Cannabis auf Rezept, das ist keine Zukunftsmusik mehr. Die eigens dafür gegründete Agentur am BfArM nimmt gerade ihre Arbeit auf und erlebt dabei Überraschendes. Anscheinend will sich keine Firma für die Anbaulizenzen bewerben.
Im März gab die Bundesregierung grünes Licht für Cannabisblüten auf Rezept. Zuvor hatten rund 1.000 Patienten von Bundesinstitut für Arzneimittel und Medizinprodukte (BfArM) eine Sonderlizenz erhalten. Experten erwarten steigende Zahlen, können den Bedarf derzeit aber nur schwer abschätzen.
Diese Problematik zeigt sich bei der eigens gegründeten Cannabisagentur am BfArM. Sie will ab 2019 Marihuana in Deutschland anbauen lassen und sucht seit April nach interessierten Firmen mit Expertise. Kürzlich wurde die erste Ausschreibungsrunde beendet. Ziel ist, nach der Anlaufphase in 2021 und 2022 zirka 2.000 Kilogramm Cannabis zu ernten. Rechnet man mit einem Tagesbedarf von einem Gramm Blüten pro Patient und Tag, könnten knapp 5.500 Patienten versorgt werden. Angesichts mehrerer Rückzieher könnte es aber knapp werden.

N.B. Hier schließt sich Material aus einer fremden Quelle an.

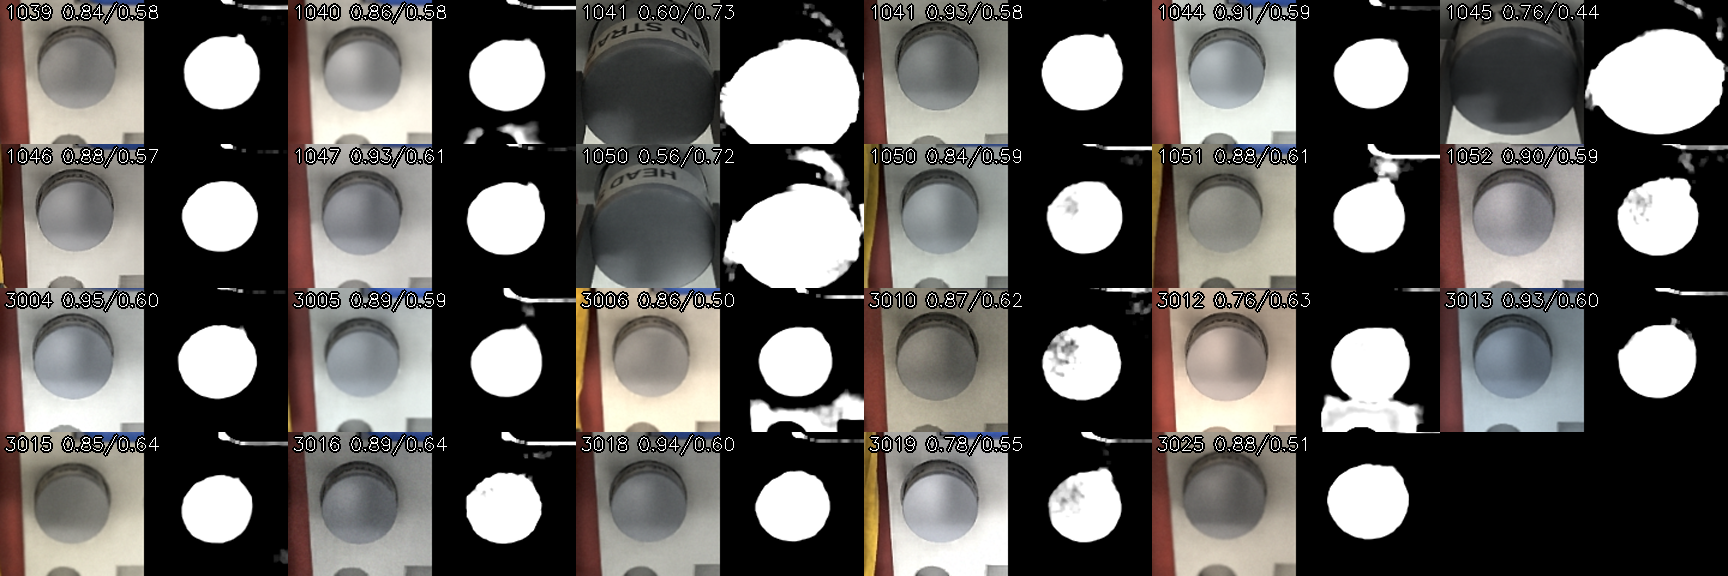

Entgegen früheren Aussagen wird sich Bionorica nicht an der aktuellen Ausschreibung beteiligen. Noch im Mai erklärte der Vorstandsvorsitzende Professor Dr. Michael Popp gegenüber der Wirtschaftswoche: „Wir haben Interesse daran, Medizinalhanf in pharmazeutischer Qualität in Deutschland anzubauen.“ Jetzt rudert er zurück. Die aktuelle BfArM-Ausschreibung für eine Anbaulizenz habe Cannabisblüten zum Ziel, heißt es in einer offiziellen Stellungnahme. „Die Verschreibung von Cannabisblüten lehnen wir ausdrücklich ab, da deren Dosierung für den Patienten nicht reproduzierbar möglich und für den Arzt nicht steuerbar ist“, heißt es in der Meldung. „Uns ist wichtig, die therapeutische Nutzung deutlich von jedem Freizeitkonsum abzugrenzen.“ Deswegen bewerbe man sich auch nicht um eine Anbaulizenz. Bionorica setzt wie gewohnt auf Dronabinol und hätte deshalb gerne selbst Medizinalhanf angebaut. „Diese Möglichkeit sehen wir jedoch bei der Ausgestaltung der aktuellen Ausschreibung für eine Anbaulizenz nicht“, teilte ein Sprecher mit. Aktuell werde Medizinalhanf von der staatlichen Österreichischen Agentur für Ernährungssicherheit (AGES) in Wien bezogen. Auf diese Quelle muss Bionorica auch künftig zugreifen.
Ähnliche Signale kommen aus Kanada. „Wir haben uns entschieden, uns nicht auf die Ausschreibung zum Anbau von Medizinal-Cannabis in Deutschland zu bewerben“, sagt Marla Luther, Deutschlandchefin von Tilray, dem Handelsblatt. Ihr Konzern gehört zu den Marktführern weltweit. Luther weiter: „Wir wollen unseren in Kanada angebauten Cannabis nach Deutschland importieren.“ Ab wann Deutschland seinen Bedarf komplett aus heimischem Anbau decken wird, lässt sich derzeit nicht abschätzen.